Singkat, tak basa-basi. Ajakan dan penolakan silih berganti. Tak berusaha malah aku yang mencari.
Menjawabmu seadanya malah membuat rindu di hati.
Aku menunggu kau bertanya aku dimana.
Kemudian aku akan dengan sengaja tak langsung membalasnya. Sengaja sejam bahkan dua jam kemudian baru membacanya. Lalu kebanyakan berfikir, dan membalasnya lebih lama lagi. Kau kesal? Aku sengaja.
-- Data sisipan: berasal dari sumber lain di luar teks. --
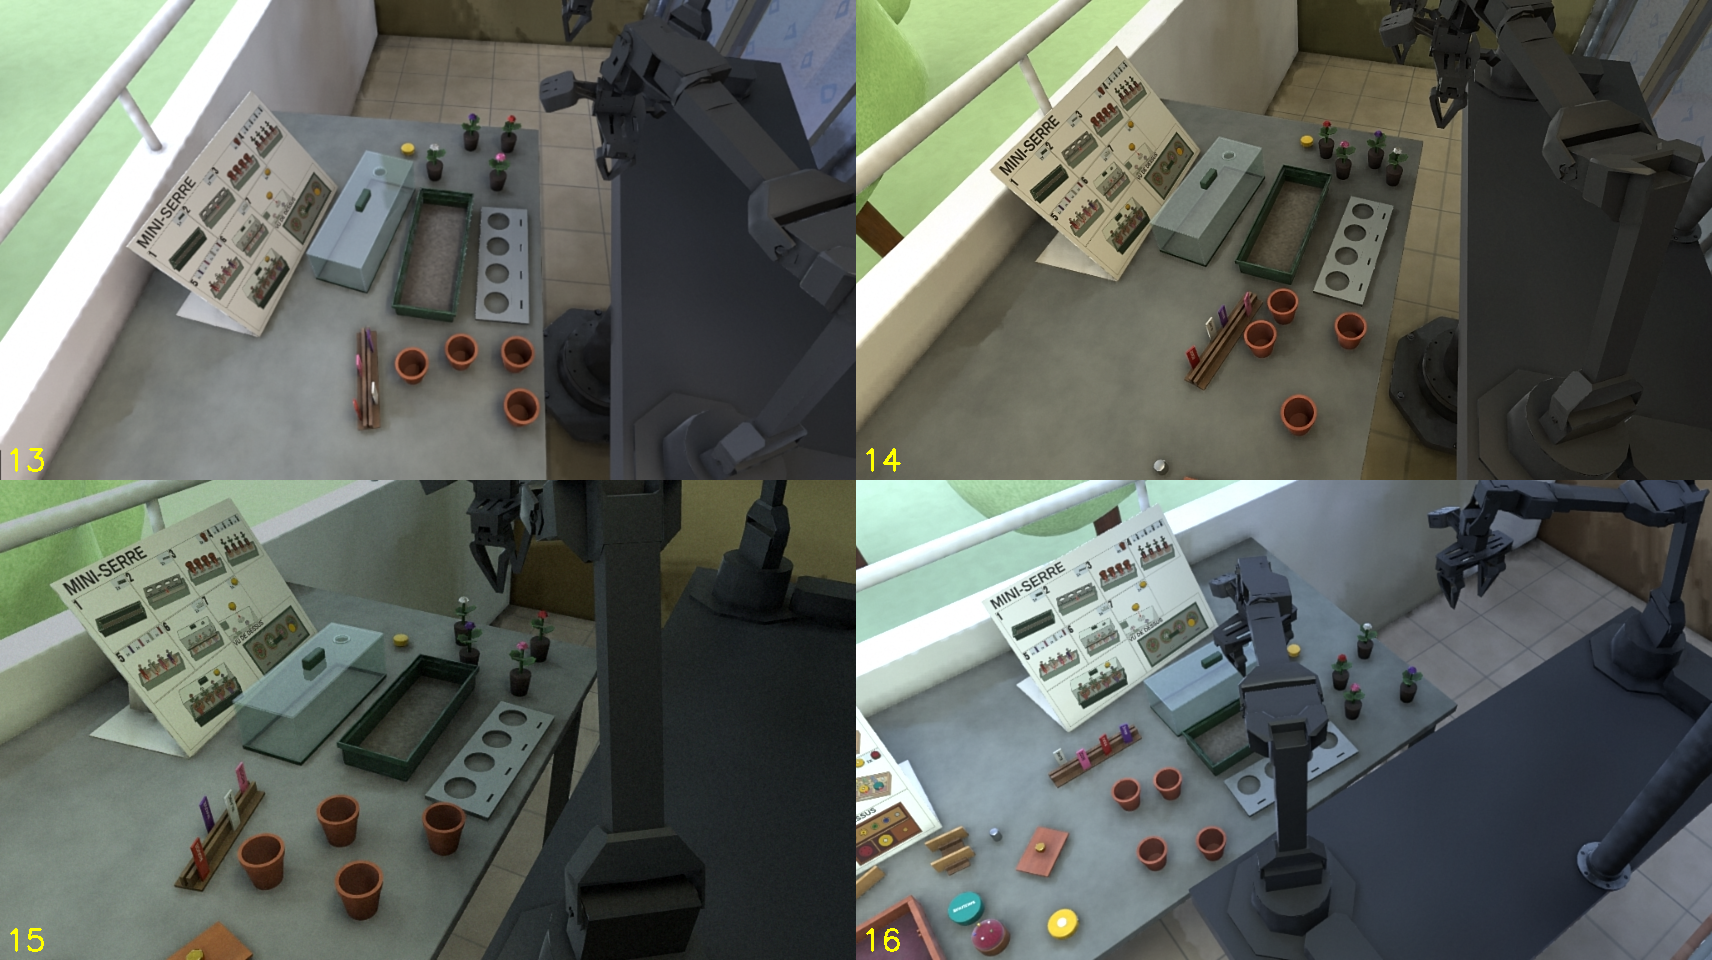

Aku bingung menyikapi kelakuanmu yang seakan mau seakan tidak. Bahkan lebih cenderung ke tidak sepertinya. Karena pernah sekali di hadapanku kau membahas tentang dia. Tidak ingin salah paham dan kegirangan, aku mengabaikanmu. Aku melindungi hati kecilku.
Bulan ke empat bagai kriptonite (baca: kriptonait, kristal yg membuat Superman lemah), membuat aku harus mencari alasan untuk mencari matahari. Kau. Mengabaikan logika yang kujunjung, aku mengiyakan ajakanmu. Tak berfikir.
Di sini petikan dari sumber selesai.